消費が「モテ」へつながる時代は終わりつつある、一部を除き
ただし、今のアラサー世代以下から確実に起きている変化としていえるのは、「消費」と「モテ」の関連性が薄くなってきた事実だ。バイクや高級時計など、趣味へ無限に消費する若者はいまだに一定数存在する。ただ「消費すればモテる」という価値観は薄れてしまった。だから若者は高級品を購入しても、その価値が理解される仲間内でしか披露しない。恋人候補に見せようものなら「浪費家」の烙印を押され、いっそモテなくなる恐れすらあるからだ。
ただし、このロジックが通じるのは年収1,000万円前後の若者までである。年収1,001万円~億単位の富裕層にとって、いまだに消費は「モテアピール」として君臨し続けている。たとえば平均単価が100万円台後半の高級時計ブランド売り場を見ていると、20代の顧客を見つけることも難しくない。バブリーな時計の外観にふさわしく、身に着けた男性は女性を同伴している。
車でもフェラーリやマクラーレンのVIPパーティでは、急に20代も女性連れの比率が高くなる。

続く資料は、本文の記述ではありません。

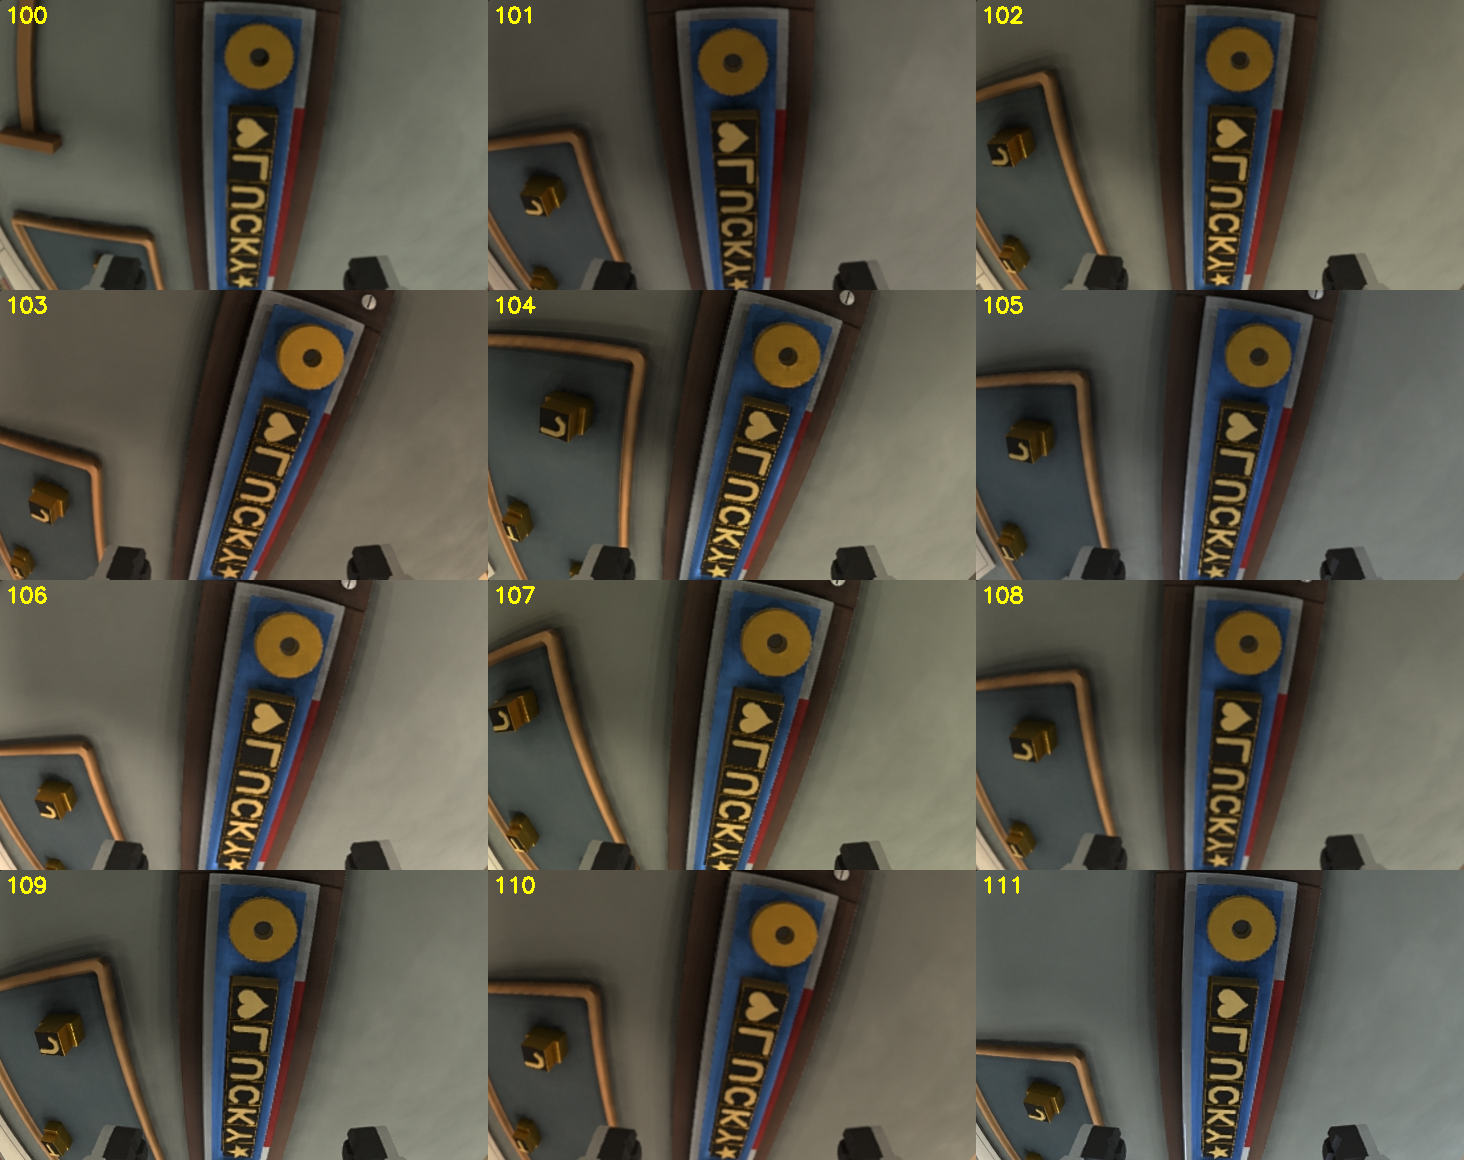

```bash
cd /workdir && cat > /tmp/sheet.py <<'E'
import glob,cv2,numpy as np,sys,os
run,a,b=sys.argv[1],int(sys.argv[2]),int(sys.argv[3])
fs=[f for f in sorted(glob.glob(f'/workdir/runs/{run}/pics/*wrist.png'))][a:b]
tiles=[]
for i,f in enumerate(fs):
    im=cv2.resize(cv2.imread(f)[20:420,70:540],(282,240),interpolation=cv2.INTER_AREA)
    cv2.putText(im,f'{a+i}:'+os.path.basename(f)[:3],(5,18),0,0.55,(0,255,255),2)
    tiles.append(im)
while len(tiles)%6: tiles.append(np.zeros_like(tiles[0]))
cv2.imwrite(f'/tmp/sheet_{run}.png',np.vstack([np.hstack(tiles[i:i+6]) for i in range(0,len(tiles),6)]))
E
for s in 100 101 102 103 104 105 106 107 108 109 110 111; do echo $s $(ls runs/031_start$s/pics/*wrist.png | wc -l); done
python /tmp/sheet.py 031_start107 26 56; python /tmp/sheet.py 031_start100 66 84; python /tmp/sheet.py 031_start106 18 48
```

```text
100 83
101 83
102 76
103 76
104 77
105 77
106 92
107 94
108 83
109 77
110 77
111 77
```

年収2,000万円を超える外資系投資銀行員の合コンでは、惜しげもなく会員制バーが利用される。「消費=モテ」というバブル感覚は富裕層に限定はされるものの、いまだに息づいているのだ。
多くの若者にとっては「無料サービス」の比重が大きくなる
もちろん、前述の富裕層は若者のごく一部にとどまる。だからこそ多くの若者にとっては、ほとんどのサービスを無料で使えることが重要な価値となる。
期間限定ならば有名マンガを無料で読めるアプリ「LINEマンガ」は20~30代から支持され1,600万ダウンロードを達成した。「ユーチューバー」の単語で一躍全世代への知名度を上げた動画サイト「YouTube」も基本無料である。アップロードされたアーティストの公式映像を見つつ、カラオケの練習をする若者は多い。その成果として人気曲『打上花火』(DAOKO × 米津玄師)はYouTube上で驚異の再生回数1億回を達成している。
無料であることは「ラッキー、お得」から「当たり前」に変化した。それは決してネガティブな側面ばかりを持つものではない。無料アプリの収入源は広告が主であり、それは「若者以外」が新しい消費を喚起するコミュニケーションの機会でもある。
いちはやく若者が使っている道具を理解し、刺さる広告を届けられるか。それが若者の、ひいては未来の「おっさん・おばさん」世代の消費を運命づけるだろう。